Performing Polynomial Addition using Linked List has the following advantages.

- Unlike arrays, linked lists can handle polynomials of any degree.
- Linked Lists can efficiently handle the storage and retrieval of polynomial coefficients and degrees.
- If we use Linked List, we can also perform Polynomial Addition recursively.

### Disadvantages of Polynomial Addition using Linked List in C

The Polynomial Addition using Linked List in C also have some disadvantages which are listed below.

- The performance of Polynomial Addition using a Linked List is slower than arrays because of the overhead of linked list operations.
- Implementation of Polynomial Addition using Linked List is more complex.
- Polynomial Addition using Linked List also require more memory overhead than arrays as they need to store pointers and dynamic memory allocation.

**Conclusion**

In conclusion, polynomial addition using linked lists in C offers an elegant and efficient solution to handle mathematical operations on polynomials. By representing polynomials as linked lists, we can easily add, subtract, and manipulate them, making it a powerful tool for various applications in signal processing, computer graphics, and scientific simulations.

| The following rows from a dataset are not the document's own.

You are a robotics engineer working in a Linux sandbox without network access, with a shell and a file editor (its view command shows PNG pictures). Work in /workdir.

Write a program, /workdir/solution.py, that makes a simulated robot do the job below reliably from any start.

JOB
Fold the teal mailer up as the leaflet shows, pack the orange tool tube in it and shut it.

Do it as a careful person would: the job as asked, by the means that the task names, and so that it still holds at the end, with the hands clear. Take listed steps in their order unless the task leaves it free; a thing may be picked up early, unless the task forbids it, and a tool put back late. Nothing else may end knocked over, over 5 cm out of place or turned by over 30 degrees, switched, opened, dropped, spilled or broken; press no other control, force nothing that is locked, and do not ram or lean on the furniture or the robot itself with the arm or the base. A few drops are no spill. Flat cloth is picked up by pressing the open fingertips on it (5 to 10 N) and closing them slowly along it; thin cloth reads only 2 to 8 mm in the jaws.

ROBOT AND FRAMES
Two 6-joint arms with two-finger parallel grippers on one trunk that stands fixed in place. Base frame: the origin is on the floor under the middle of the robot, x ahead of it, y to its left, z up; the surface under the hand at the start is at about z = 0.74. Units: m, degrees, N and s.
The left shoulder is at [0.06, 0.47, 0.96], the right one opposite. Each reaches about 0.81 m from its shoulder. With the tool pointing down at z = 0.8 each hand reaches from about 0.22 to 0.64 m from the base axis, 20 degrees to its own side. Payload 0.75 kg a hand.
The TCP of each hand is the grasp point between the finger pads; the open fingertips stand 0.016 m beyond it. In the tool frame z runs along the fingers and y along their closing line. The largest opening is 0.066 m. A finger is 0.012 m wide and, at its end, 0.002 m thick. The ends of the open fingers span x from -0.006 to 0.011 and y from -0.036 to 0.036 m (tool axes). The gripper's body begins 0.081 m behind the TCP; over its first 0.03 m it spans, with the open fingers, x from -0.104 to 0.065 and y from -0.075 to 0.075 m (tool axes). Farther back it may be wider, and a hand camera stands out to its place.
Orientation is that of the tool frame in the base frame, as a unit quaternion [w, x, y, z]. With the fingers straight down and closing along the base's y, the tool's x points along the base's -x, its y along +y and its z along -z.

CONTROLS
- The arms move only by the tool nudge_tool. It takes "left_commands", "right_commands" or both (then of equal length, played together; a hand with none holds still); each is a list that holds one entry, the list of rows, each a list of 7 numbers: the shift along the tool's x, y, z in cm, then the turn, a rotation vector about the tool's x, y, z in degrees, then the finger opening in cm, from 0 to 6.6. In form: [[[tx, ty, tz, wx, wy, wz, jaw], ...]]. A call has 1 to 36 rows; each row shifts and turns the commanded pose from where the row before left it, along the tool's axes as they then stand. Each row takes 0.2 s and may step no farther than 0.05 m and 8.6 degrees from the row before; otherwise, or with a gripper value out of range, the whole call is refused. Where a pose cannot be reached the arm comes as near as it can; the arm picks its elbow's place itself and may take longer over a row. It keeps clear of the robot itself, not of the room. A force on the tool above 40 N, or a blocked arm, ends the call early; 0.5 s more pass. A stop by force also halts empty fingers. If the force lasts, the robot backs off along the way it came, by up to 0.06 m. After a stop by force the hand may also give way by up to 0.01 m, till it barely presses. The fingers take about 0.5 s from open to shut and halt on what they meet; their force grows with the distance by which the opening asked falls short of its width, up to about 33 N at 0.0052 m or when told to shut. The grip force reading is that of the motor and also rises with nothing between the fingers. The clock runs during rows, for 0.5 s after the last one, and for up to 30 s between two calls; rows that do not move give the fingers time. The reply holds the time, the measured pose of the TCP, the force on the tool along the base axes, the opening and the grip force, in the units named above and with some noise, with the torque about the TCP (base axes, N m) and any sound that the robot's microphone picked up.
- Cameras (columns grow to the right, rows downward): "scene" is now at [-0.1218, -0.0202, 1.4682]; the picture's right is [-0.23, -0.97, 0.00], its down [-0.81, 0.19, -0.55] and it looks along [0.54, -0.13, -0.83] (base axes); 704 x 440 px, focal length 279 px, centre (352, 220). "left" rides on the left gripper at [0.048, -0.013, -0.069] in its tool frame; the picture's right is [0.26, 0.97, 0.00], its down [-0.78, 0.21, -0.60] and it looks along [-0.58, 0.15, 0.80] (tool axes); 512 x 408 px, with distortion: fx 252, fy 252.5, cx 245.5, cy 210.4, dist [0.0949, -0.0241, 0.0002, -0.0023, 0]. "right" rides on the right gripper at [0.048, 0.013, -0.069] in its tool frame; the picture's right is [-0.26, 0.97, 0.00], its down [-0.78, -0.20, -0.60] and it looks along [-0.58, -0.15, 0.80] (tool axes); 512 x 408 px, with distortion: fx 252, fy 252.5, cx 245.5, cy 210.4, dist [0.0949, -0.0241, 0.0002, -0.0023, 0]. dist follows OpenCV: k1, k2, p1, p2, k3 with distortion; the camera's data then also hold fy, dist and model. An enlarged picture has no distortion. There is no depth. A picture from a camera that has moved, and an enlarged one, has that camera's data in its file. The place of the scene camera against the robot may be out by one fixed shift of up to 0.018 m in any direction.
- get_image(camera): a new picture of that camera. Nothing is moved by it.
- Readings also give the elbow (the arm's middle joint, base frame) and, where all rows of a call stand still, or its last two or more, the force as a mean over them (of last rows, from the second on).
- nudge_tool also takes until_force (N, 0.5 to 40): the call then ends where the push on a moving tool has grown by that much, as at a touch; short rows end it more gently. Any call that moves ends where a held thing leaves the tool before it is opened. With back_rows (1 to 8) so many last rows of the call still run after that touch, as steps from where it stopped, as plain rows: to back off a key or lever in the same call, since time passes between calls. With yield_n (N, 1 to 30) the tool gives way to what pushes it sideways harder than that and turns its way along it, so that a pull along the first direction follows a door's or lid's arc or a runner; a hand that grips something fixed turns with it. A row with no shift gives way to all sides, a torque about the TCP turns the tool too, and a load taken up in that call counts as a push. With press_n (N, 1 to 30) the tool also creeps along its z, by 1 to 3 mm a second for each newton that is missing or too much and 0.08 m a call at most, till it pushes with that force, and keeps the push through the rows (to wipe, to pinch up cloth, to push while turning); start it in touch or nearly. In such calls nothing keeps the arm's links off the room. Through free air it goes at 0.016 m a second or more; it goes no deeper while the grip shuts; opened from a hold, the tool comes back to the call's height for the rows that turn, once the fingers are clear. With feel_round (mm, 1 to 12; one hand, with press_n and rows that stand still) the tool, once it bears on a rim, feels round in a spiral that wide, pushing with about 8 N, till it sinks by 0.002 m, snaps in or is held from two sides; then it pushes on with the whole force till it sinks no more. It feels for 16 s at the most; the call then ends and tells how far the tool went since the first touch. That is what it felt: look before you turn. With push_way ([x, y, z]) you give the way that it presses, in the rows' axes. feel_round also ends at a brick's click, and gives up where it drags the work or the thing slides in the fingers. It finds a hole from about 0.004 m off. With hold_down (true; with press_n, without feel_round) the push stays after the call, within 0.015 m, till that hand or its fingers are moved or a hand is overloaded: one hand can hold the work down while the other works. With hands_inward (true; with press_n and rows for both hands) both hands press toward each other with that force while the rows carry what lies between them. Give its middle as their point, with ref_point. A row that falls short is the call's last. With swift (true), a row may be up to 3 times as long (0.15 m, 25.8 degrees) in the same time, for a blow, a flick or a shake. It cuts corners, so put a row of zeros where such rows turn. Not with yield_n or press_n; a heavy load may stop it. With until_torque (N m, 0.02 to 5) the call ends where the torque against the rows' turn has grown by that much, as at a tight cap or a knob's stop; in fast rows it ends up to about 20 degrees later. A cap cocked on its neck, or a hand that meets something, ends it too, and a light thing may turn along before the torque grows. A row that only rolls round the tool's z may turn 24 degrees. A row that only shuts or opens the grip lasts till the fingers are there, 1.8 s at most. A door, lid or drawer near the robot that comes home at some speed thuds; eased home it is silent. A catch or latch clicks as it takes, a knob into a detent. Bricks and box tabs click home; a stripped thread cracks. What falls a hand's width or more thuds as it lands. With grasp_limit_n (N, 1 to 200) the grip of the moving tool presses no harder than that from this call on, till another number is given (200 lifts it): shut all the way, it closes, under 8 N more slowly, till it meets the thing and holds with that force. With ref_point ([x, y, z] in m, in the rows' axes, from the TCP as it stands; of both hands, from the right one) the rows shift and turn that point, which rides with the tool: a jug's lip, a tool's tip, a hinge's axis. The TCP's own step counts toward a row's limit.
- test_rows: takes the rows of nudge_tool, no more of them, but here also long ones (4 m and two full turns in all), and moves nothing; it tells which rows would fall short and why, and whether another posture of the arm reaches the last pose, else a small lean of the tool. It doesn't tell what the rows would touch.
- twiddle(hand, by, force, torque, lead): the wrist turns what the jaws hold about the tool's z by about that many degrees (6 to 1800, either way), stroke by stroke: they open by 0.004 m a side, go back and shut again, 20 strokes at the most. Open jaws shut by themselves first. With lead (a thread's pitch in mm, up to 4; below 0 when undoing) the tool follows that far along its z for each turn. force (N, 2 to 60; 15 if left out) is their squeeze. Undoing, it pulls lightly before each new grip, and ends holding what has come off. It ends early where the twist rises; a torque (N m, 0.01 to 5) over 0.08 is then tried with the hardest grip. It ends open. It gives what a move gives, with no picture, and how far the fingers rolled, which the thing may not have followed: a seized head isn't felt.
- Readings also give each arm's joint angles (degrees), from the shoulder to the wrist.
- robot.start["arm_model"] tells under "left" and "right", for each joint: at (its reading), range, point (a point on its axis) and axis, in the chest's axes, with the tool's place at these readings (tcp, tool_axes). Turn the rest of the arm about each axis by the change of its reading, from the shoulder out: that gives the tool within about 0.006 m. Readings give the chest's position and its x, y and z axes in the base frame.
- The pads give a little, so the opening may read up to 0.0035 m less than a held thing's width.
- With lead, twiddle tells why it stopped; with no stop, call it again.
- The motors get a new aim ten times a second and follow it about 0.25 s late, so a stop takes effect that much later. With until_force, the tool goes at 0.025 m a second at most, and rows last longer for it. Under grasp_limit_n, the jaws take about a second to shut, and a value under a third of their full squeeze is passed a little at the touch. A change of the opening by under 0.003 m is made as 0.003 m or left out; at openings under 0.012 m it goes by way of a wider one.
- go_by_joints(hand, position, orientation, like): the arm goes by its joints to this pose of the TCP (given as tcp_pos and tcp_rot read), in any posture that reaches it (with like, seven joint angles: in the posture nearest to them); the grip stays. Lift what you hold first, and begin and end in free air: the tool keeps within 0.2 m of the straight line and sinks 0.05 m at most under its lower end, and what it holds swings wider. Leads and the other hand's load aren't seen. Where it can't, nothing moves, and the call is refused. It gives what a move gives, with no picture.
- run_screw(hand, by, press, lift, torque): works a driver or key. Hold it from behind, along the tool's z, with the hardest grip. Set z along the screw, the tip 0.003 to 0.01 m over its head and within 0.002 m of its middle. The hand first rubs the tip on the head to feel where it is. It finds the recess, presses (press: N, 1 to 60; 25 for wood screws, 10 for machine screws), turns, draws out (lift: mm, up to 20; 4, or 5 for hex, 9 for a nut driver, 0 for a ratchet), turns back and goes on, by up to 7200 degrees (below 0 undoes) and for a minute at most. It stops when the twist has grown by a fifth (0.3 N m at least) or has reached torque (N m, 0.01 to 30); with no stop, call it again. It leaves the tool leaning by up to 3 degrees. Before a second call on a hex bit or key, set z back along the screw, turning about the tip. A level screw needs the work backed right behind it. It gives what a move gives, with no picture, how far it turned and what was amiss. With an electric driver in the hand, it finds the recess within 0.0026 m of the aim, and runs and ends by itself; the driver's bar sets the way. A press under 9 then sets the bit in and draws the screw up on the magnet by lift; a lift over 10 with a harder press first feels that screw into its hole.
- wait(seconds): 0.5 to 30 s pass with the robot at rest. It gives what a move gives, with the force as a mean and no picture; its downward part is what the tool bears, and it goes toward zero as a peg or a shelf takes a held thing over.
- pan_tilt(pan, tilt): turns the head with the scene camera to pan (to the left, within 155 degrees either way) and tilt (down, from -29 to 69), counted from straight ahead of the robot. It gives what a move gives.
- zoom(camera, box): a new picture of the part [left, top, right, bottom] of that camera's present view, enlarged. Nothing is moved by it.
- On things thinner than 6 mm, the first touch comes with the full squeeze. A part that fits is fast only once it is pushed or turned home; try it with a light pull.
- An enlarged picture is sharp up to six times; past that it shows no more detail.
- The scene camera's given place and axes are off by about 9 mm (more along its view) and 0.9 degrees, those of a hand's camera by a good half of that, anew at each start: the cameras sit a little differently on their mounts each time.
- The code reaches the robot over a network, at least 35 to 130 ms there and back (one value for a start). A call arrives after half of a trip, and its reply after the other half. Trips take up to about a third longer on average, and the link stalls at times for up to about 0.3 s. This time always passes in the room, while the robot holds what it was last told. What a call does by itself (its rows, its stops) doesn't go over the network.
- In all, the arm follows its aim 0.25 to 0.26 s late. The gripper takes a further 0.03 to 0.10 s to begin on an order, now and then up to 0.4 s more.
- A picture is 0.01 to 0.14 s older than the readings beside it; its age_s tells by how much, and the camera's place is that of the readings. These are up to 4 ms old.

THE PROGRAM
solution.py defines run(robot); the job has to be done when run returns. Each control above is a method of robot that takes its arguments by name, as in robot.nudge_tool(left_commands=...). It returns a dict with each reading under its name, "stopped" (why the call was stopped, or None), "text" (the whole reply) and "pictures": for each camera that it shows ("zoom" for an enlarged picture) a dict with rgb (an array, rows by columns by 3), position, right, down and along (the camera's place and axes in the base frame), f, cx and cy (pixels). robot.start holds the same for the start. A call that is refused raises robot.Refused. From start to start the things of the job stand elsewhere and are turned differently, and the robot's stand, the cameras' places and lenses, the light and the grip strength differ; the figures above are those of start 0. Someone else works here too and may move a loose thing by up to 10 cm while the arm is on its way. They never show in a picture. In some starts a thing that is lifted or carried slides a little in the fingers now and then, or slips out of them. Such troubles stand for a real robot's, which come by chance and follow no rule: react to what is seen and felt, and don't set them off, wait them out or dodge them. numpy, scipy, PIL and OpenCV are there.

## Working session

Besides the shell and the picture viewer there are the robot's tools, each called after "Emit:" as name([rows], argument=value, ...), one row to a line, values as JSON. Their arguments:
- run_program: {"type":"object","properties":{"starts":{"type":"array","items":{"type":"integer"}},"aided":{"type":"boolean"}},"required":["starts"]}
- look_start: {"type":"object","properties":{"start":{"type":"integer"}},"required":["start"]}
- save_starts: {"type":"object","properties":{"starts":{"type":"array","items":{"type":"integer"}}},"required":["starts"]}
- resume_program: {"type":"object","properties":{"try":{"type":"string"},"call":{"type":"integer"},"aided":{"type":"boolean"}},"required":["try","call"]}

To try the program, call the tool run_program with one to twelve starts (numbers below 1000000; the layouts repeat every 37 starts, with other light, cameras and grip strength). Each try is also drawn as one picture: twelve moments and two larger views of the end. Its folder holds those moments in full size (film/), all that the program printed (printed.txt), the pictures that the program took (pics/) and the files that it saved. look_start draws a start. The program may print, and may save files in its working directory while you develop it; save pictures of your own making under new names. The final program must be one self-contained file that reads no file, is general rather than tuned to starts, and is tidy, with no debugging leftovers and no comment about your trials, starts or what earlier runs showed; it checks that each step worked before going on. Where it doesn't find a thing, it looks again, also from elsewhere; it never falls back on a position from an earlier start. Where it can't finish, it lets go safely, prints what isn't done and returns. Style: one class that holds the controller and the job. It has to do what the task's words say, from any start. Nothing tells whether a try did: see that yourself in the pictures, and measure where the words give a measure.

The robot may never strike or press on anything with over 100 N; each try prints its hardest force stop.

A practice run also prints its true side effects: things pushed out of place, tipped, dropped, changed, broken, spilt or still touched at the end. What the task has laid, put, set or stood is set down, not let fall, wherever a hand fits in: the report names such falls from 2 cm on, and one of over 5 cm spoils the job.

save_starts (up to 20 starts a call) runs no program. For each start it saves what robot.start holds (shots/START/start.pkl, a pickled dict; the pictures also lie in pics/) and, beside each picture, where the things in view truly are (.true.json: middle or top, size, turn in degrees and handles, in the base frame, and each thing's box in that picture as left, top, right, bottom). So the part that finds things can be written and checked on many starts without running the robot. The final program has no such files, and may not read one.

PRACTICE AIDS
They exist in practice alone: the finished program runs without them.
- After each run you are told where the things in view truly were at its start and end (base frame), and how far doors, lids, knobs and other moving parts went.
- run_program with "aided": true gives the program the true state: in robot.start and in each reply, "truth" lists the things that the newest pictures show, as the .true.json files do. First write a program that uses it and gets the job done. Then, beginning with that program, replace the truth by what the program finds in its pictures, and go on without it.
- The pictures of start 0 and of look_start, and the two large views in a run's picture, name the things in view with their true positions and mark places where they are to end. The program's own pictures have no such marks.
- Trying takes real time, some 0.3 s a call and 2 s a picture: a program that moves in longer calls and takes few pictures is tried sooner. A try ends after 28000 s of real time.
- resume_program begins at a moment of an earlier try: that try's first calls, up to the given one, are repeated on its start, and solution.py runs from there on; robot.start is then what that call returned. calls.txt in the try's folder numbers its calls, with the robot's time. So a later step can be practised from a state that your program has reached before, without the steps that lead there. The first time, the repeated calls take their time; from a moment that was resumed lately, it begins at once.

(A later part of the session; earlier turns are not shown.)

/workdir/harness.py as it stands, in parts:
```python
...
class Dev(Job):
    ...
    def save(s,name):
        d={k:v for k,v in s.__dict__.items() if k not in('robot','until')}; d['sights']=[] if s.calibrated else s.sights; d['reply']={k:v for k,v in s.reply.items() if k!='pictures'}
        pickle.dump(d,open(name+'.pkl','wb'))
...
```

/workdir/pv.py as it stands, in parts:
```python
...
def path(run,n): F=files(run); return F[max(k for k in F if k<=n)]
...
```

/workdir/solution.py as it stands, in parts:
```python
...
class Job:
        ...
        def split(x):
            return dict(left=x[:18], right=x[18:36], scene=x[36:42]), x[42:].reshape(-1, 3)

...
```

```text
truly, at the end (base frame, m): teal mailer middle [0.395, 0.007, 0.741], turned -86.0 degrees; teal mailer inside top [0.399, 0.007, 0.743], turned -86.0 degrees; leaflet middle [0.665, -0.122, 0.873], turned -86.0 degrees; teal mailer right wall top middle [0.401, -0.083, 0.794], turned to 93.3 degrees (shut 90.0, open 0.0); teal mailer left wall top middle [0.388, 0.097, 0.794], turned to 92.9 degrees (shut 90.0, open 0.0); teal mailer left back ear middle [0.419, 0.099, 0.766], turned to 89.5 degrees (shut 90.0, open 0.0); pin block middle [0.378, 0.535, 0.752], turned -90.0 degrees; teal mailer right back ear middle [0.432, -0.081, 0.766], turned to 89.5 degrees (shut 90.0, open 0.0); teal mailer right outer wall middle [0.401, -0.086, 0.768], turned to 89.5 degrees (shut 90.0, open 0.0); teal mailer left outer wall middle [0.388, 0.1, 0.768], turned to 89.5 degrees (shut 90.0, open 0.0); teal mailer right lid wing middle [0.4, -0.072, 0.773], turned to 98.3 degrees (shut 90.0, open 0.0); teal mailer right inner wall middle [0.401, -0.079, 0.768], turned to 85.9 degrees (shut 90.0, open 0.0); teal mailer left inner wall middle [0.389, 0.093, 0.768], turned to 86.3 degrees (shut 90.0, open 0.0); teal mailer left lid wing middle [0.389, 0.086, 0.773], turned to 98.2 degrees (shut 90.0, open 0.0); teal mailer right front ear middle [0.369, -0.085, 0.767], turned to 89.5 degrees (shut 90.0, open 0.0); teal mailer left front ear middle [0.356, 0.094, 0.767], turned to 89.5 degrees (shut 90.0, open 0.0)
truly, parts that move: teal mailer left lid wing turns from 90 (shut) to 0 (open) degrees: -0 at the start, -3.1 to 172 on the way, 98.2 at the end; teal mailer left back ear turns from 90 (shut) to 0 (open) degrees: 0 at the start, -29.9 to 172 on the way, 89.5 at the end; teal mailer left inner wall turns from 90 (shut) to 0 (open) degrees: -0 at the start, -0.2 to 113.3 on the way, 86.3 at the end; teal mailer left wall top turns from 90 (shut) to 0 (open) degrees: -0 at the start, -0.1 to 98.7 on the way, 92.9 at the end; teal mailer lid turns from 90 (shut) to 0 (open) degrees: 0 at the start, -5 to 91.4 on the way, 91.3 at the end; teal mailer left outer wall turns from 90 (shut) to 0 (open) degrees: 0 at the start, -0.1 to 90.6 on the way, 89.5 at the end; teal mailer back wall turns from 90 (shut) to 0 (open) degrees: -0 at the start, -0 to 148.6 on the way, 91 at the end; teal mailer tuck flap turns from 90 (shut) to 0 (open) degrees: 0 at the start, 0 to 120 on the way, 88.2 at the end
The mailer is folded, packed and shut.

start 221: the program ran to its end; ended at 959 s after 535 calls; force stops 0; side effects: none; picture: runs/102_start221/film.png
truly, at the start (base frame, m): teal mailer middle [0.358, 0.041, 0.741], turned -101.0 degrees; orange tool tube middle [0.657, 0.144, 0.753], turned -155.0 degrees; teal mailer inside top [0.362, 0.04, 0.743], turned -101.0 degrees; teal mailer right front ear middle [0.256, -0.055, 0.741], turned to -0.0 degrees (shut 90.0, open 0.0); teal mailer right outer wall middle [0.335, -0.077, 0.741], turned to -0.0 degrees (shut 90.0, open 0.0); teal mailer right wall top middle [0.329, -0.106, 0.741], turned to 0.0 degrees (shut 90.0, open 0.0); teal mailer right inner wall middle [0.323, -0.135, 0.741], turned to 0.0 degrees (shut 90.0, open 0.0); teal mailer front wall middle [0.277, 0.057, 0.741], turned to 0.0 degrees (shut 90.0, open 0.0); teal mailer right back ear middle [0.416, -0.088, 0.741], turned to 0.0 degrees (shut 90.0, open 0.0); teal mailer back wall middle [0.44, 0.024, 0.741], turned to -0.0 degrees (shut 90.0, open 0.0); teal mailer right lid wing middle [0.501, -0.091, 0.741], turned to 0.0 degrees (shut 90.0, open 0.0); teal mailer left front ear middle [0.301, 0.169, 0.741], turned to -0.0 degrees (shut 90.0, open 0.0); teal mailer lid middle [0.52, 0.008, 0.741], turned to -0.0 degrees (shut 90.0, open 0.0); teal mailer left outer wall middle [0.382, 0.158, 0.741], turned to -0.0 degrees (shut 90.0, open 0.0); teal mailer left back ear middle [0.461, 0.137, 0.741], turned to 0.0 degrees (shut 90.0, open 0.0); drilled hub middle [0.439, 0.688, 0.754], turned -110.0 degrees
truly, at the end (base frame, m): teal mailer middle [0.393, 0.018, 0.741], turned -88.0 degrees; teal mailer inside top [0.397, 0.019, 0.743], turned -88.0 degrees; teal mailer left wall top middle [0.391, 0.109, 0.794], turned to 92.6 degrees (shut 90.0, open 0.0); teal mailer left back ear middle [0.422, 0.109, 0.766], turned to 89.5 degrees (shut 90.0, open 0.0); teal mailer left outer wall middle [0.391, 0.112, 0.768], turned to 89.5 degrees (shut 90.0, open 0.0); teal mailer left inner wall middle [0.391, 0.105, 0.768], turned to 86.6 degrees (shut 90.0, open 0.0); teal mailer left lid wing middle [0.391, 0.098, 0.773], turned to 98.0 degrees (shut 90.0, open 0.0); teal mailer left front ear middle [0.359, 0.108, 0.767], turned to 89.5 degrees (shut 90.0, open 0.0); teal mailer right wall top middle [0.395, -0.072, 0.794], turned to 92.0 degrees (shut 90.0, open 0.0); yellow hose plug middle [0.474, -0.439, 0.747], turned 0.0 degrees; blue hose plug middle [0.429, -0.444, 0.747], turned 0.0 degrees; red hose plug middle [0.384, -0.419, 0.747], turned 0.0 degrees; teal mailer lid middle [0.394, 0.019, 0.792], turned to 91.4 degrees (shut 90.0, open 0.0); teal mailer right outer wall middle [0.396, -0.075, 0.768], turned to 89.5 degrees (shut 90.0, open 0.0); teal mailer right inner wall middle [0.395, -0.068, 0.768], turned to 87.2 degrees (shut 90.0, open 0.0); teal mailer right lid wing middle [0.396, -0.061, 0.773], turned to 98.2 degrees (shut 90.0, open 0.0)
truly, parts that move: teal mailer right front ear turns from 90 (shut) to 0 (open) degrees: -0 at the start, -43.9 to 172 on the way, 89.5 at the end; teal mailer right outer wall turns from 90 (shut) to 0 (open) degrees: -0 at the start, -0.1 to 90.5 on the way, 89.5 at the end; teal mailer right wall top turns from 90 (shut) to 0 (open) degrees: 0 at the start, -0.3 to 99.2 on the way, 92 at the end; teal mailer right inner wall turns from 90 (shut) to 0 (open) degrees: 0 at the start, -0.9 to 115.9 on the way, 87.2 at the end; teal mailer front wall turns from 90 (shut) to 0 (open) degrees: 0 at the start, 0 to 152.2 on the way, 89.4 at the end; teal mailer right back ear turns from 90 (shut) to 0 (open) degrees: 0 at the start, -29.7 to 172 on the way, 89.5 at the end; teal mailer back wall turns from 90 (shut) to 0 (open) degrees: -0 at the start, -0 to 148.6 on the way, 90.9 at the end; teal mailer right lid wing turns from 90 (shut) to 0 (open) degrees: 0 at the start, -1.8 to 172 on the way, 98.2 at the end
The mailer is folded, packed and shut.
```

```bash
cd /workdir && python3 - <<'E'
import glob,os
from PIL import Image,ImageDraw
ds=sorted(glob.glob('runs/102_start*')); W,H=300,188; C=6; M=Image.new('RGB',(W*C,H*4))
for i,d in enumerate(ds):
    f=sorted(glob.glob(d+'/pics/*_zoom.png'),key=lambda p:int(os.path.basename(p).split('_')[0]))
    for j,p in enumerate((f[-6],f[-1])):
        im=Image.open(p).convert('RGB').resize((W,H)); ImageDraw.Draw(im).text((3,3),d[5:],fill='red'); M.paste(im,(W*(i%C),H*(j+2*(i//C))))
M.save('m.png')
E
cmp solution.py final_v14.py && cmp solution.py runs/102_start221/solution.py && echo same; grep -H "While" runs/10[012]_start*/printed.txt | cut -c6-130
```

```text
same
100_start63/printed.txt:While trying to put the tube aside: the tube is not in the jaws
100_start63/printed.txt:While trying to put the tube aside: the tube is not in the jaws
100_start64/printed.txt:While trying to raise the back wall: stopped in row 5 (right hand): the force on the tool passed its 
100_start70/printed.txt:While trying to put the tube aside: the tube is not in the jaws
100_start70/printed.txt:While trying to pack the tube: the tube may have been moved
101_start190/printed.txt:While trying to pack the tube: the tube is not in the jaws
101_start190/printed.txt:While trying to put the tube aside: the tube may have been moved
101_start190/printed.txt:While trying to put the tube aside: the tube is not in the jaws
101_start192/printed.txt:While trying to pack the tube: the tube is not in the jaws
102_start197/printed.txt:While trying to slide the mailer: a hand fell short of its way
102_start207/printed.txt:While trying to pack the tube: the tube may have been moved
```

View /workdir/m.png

Throughout this article, we explored the fundamentals of linked lists and polynomial representation, guiding readers through the step-by-step process of implementing the polynomial addition algorithm in C. We witnessed the flexibility and simplicity of linked lists, allowing for dynamic memory allocation and straightforward traversal, which is crucial in dealing with polynomials of varying degrees.

## Frequently Asked Questions (FAQs) on Polynomial addition using linked list in C.

Here are some Frequently Asked Questions on Polynomial Addition using Linked List in C.

**1. What is polynomial addition using linked lists in C?**

Polynomial addition using linked lists in C is a method to add two polynomials represented as linked lists, resulting in a new polynomial representing their sum.

**2. How are polynomials represented as linked lists in C?**

In linked list representation, each node of the list holds the coefficient and exponent of a term in the polynomial, forming a chain of nodes connected by pointers.

**3. Why use linked lists for polynomial addition?**

Linked lists allow dynamic memory allocation, making them suitable for handling polynomials of varying degrees.

They provide efficient insertion and deletion, essential for arithmetic operations on polynomials.

**4. What are the steps to perform polynomial addition using linked lists in C?**

Create a linked list for each polynomial, sorted by exponents.

Traverse both linked lists simultaneously and add corresponding terms with the same exponent.

Append any remaining terms from either polynomial to the result linked list.

**5. How do linked lists handle sparse polynomials?**

Linked lists are efficient in handling sparse polynomials, as they only store non-zero terms, avoiding memory wastage.